Objectif :joindre le geste à la parole
Déroulement : Les apprenants se placent deux par deux, debout l’un en face de l’autre. L’un agit cette fois en opposition à l’autre – plusieurs options sont alors possibles : soit faire une action contraire de celle faite initialement par le vis-à-vis (par exemple, un se coiffe et l’autre ne se coiffe pas, afin de travailler l’usage de la négation) ; soit exprimer un sentiment de mécontentement, de mauvaise humeur, etc ; soit faire une action tout autre en réaction à celle faite par la première personne. Exemples :
- Aujourd’hui, je me coiffe.
- Moi, je ne me coiffe pas.
- Je m’habille chic.
- Moi, je ne veux pas m’habiller chic.
Après les élèves doivent inverser les rôles. (CORMANSKI, p. 31)

Présentation Orale (II)

Un petit résumé de l'exposé faite:

- J'ai trouvé plusieurs textes à propos du thème, mais je n'ai pas tout lu. Bien sûr, j'ai commencé à travailler dans l'exposé une semaine avant la date! ¬¬"

- La présentation a été très mal-faite, à mon avis. On ne s'est pas bien préparé, on n'a pas suivie l'ordre de la présentation dans le .ppt et on a parlé très mal!!! XD Il a manqué des choses que moi, je ne savais même pas que ces choses existaient! Je pense que j'avais déjà vu quelques choses dans d'autres exposés, mais je n'ai pas fait attention au moment de faire la mienne. En réalité, j'ai aperçu que cette présentation-là a été le premier exposé dans la "forme traditionnelle" de ma vie dans la fac! (O quão absurdo é uma pessoa se formar sem saber fazer uma apresentação descente, sem nunca ter passado por isso? Aí você começa a pensar sobre os milhares de problemas na formação de alguém que acontece na FFLCH, e faz o que? Queima o diploma? Greve? Pois é... Também queria saber o que fazer!)

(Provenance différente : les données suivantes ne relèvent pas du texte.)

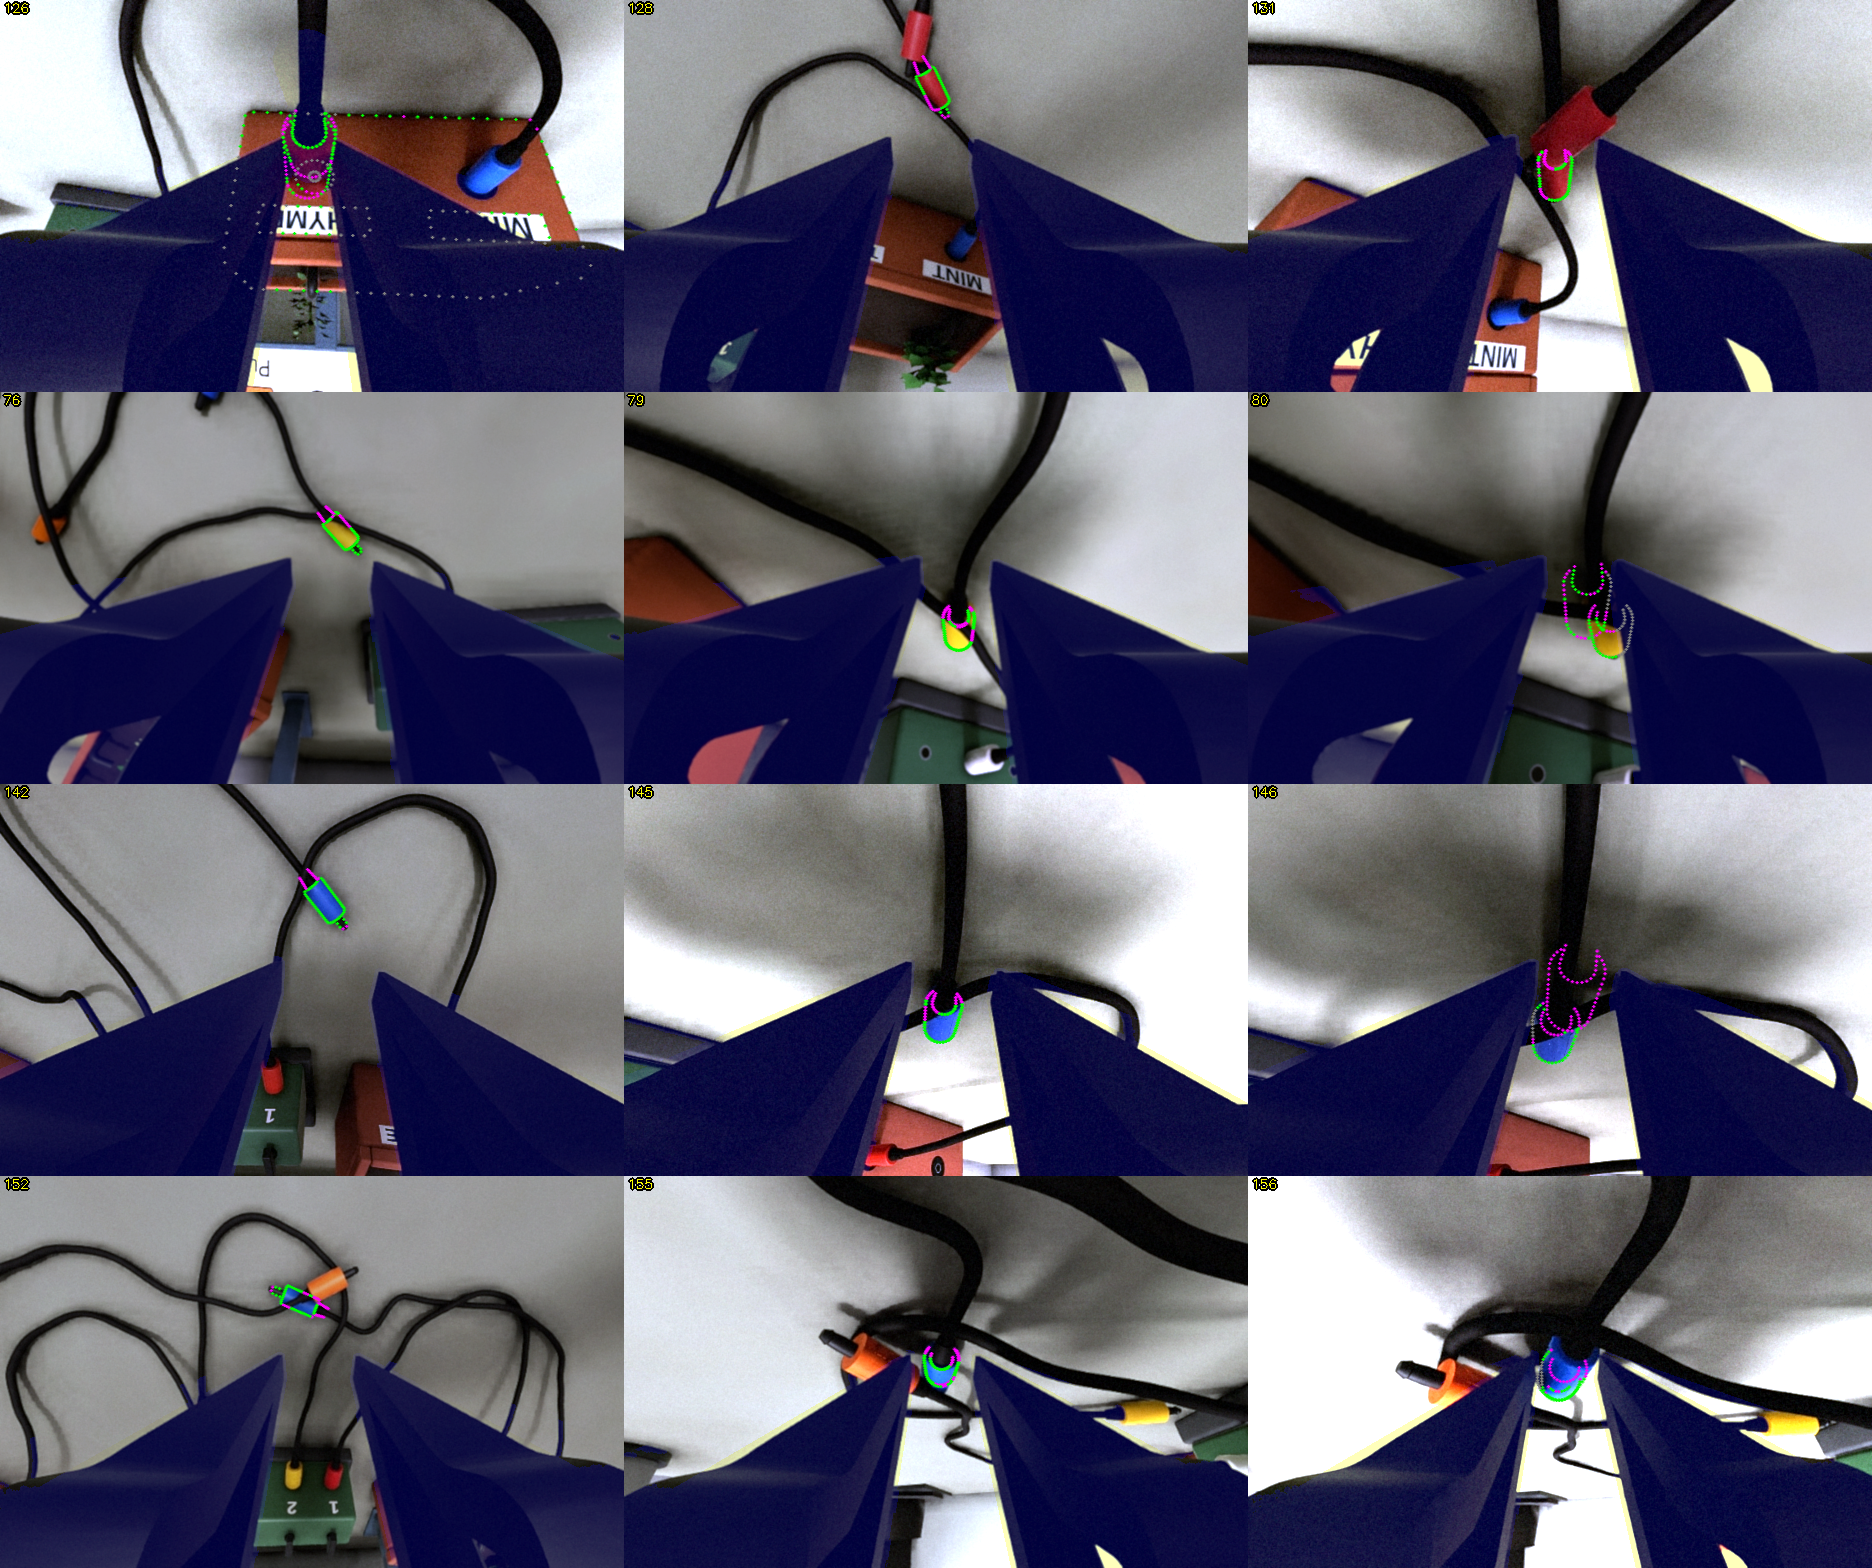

- À propos du contenu, je pensais qu'il manquait beaucoup de choses (et j'en pense encore), mais on a parlé pendant très longtemps! Presque une heure, si je me souviens. Donc, le manque de contenu n'a pas été trèèèès important comme je pensais.

- Il faut entraîner un peu plus la mémoire avant de faire un exposé : j'ai oublié de parler des choses importantes.

- Il faut taper le texte qu'on va parler sur l'ordinateur, avec des images du fichier .ppt, afin de savoir quand je dois parler quoi et pour que la personne qui change les diapositives (ou on appelle "diaporama", les "pages" d'un fichier .ppt? je ne sais pas) savoir quand elle doit les changer. Ça fait partie du processus d'organisation - que nous n'avons pas fait.

Mais... on a été le premier groupe, donc, les fautes sont "moins graves"... (non, en réalité ce que je pense n'est qu'un prétexte.)

terça-feira, 6 de setembro de 2011

Présentation Orale

Après avoir perdu le premier travail du semestre (lecture d'un texte qui était sur Moodle, et que moi, je n'avais même pas le regardé...), j'ai besoin de commencer à travailler sur une présentation orale. Les thèmes concernent l'enseignement de FLE, forme et contenu. Il y a plusieurs thèmes intéressants, mais j'ai choisi de travailler sur la compétence orale - ce que m'intéresse beaucoup, en raison de mon travail avec deux groupes de niveau 1 qui ne parle rien. J'espère améliorer mon travail!